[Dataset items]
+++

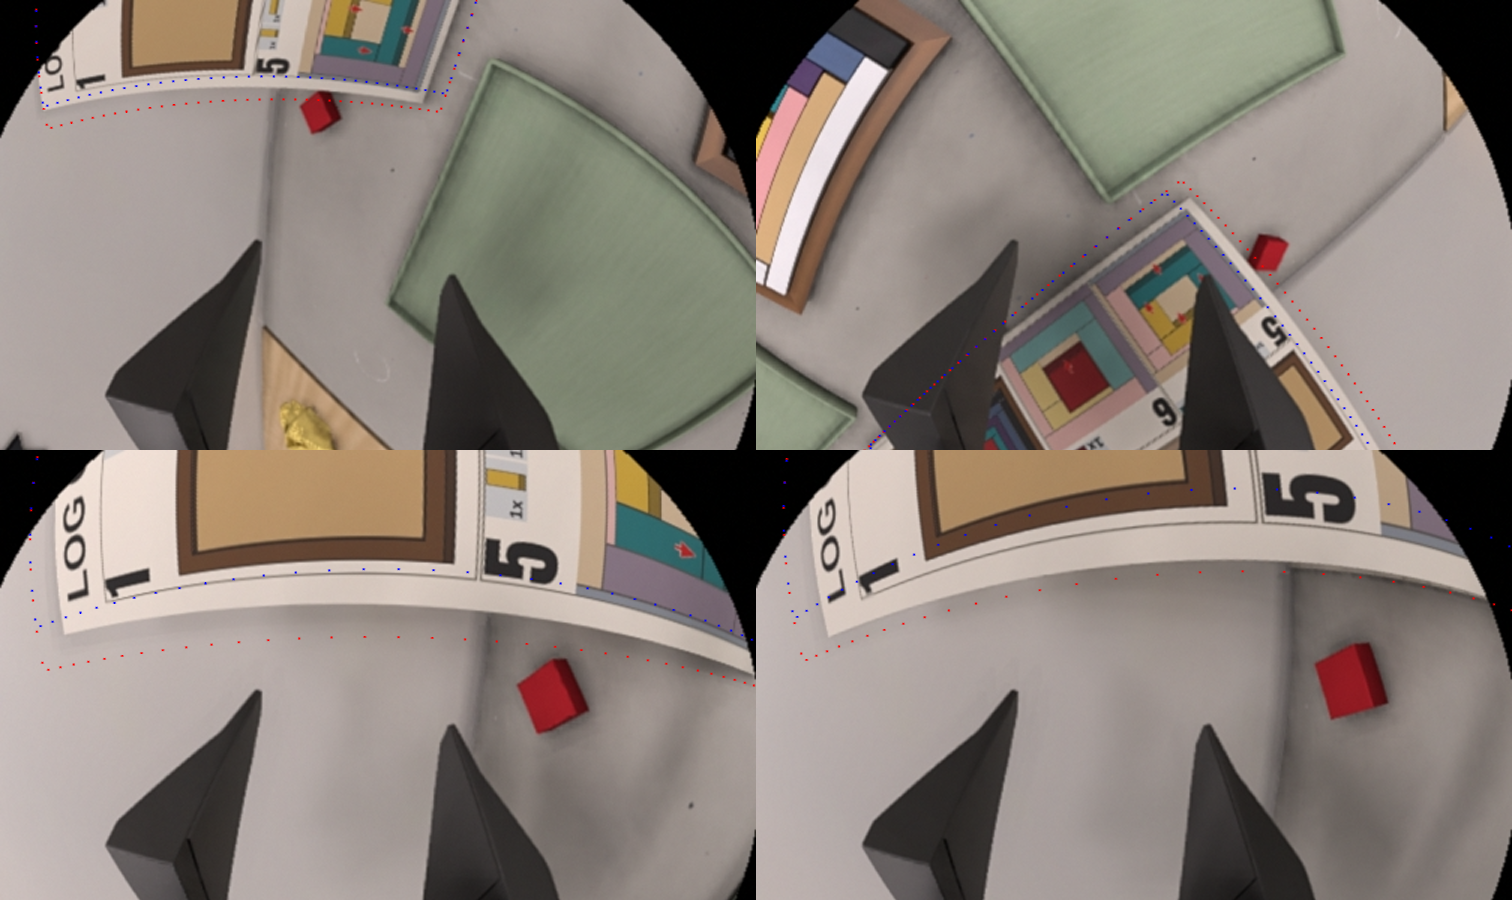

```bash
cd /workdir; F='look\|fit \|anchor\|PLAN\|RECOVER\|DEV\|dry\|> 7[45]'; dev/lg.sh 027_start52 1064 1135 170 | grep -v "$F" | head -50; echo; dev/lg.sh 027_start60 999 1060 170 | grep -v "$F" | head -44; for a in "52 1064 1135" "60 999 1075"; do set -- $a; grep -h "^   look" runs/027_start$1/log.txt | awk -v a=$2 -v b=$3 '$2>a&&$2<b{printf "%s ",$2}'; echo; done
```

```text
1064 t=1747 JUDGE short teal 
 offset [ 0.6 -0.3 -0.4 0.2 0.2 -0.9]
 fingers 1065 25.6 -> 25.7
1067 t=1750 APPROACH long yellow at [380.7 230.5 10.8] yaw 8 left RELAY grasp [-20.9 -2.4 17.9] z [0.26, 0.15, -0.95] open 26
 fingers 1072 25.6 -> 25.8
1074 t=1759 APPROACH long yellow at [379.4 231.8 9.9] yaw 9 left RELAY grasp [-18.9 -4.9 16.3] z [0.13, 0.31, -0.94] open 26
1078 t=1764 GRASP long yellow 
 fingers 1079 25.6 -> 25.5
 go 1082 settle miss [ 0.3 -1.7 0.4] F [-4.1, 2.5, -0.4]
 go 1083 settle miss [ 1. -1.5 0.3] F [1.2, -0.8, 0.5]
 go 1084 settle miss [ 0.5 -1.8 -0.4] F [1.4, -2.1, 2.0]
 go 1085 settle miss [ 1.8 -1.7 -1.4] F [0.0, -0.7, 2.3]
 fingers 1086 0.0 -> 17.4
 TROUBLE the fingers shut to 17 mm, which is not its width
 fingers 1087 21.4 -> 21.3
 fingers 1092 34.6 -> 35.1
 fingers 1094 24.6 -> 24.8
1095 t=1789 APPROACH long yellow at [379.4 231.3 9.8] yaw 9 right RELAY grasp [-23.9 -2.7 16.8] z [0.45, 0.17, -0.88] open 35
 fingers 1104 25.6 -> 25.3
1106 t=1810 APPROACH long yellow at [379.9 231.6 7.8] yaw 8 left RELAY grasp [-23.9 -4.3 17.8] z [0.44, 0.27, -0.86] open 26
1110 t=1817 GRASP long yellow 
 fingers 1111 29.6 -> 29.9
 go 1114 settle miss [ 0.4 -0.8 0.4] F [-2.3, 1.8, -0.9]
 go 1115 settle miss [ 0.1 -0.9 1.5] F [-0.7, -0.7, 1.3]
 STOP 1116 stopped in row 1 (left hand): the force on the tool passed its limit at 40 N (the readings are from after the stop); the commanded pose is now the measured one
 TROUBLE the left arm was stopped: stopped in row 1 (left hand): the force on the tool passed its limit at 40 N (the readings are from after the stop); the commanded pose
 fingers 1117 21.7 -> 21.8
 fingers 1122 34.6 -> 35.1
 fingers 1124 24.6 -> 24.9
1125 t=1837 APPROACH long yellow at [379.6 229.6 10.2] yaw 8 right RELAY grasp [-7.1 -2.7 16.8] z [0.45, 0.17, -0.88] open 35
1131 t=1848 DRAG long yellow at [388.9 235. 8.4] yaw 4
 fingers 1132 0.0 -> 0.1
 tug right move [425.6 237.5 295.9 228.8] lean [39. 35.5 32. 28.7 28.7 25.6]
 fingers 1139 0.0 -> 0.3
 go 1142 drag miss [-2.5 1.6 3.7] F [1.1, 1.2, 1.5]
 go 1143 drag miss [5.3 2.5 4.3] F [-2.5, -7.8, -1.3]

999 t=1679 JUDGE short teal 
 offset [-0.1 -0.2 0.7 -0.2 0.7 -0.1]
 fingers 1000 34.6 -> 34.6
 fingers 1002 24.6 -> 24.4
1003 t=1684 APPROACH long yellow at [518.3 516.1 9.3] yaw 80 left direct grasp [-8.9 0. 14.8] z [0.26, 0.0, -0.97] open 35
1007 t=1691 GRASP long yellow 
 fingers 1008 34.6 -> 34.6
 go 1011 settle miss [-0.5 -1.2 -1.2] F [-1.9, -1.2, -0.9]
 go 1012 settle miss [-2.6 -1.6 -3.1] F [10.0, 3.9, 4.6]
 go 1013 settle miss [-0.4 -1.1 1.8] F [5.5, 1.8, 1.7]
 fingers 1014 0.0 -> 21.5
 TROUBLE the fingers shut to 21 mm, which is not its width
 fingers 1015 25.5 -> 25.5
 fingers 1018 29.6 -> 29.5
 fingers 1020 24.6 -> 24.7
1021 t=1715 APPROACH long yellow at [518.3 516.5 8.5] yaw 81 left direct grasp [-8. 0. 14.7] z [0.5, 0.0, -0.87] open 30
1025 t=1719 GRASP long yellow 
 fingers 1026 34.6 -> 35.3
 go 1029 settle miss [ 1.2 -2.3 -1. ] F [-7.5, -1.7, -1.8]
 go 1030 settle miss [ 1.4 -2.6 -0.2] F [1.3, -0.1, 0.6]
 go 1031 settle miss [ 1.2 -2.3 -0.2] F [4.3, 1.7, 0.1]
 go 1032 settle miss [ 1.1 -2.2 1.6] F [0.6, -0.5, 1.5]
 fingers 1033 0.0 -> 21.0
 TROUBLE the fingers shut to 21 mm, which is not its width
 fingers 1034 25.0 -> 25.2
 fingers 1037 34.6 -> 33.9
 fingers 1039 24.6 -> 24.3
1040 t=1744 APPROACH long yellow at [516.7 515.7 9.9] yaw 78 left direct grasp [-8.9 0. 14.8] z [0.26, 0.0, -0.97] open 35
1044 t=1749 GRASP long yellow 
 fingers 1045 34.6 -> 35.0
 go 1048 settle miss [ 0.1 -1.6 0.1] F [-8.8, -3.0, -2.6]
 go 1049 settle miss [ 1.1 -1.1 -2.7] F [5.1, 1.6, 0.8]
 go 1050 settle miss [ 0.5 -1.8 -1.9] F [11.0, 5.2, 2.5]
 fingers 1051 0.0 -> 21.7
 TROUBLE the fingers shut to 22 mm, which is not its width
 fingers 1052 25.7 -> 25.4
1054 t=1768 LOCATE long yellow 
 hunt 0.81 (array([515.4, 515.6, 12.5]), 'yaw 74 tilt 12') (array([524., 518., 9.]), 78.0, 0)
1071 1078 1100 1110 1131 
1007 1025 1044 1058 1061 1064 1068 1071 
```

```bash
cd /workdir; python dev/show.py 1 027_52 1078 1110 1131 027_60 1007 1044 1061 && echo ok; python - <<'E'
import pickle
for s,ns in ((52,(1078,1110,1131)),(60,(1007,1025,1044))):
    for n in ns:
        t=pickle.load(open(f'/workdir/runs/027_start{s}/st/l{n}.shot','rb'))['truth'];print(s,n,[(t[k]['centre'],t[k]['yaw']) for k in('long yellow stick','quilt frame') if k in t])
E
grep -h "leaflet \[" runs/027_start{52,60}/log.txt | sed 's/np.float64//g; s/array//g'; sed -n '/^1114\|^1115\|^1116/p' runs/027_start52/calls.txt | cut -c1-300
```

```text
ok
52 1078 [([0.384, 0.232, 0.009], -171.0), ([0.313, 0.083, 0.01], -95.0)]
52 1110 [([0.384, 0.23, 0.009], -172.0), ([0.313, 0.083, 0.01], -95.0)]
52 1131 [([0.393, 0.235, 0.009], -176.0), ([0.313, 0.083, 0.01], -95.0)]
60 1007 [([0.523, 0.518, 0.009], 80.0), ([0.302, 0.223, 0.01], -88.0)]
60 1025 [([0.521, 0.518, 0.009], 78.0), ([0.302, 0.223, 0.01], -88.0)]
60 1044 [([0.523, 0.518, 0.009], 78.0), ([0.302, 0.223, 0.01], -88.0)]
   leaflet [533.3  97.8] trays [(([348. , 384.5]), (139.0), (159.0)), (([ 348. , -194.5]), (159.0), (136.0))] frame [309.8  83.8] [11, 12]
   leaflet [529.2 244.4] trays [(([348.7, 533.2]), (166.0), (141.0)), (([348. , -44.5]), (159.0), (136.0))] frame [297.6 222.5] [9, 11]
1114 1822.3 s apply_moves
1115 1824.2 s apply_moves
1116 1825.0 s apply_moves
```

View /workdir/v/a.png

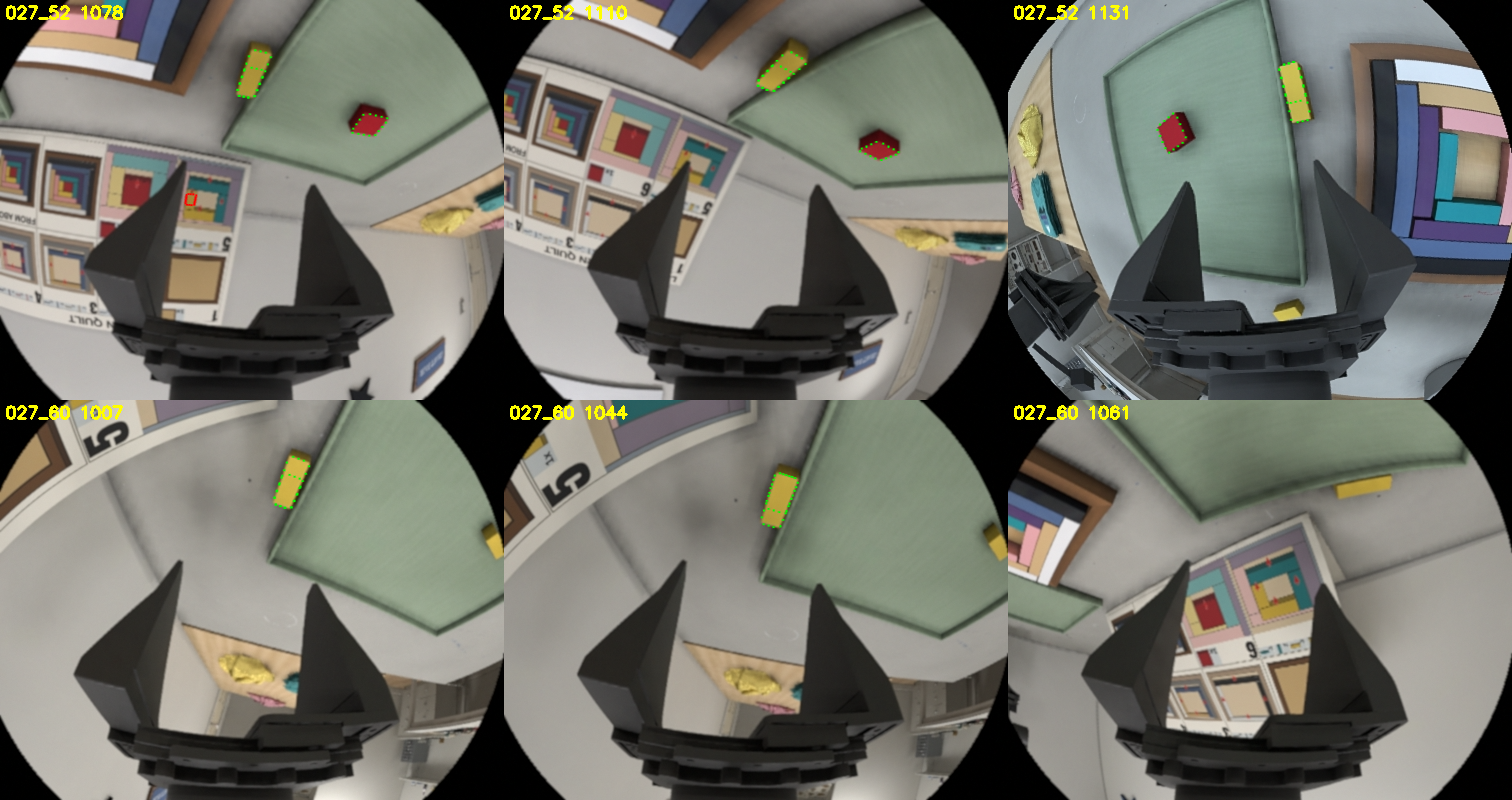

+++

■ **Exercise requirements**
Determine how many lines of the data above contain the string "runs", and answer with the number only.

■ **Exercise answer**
3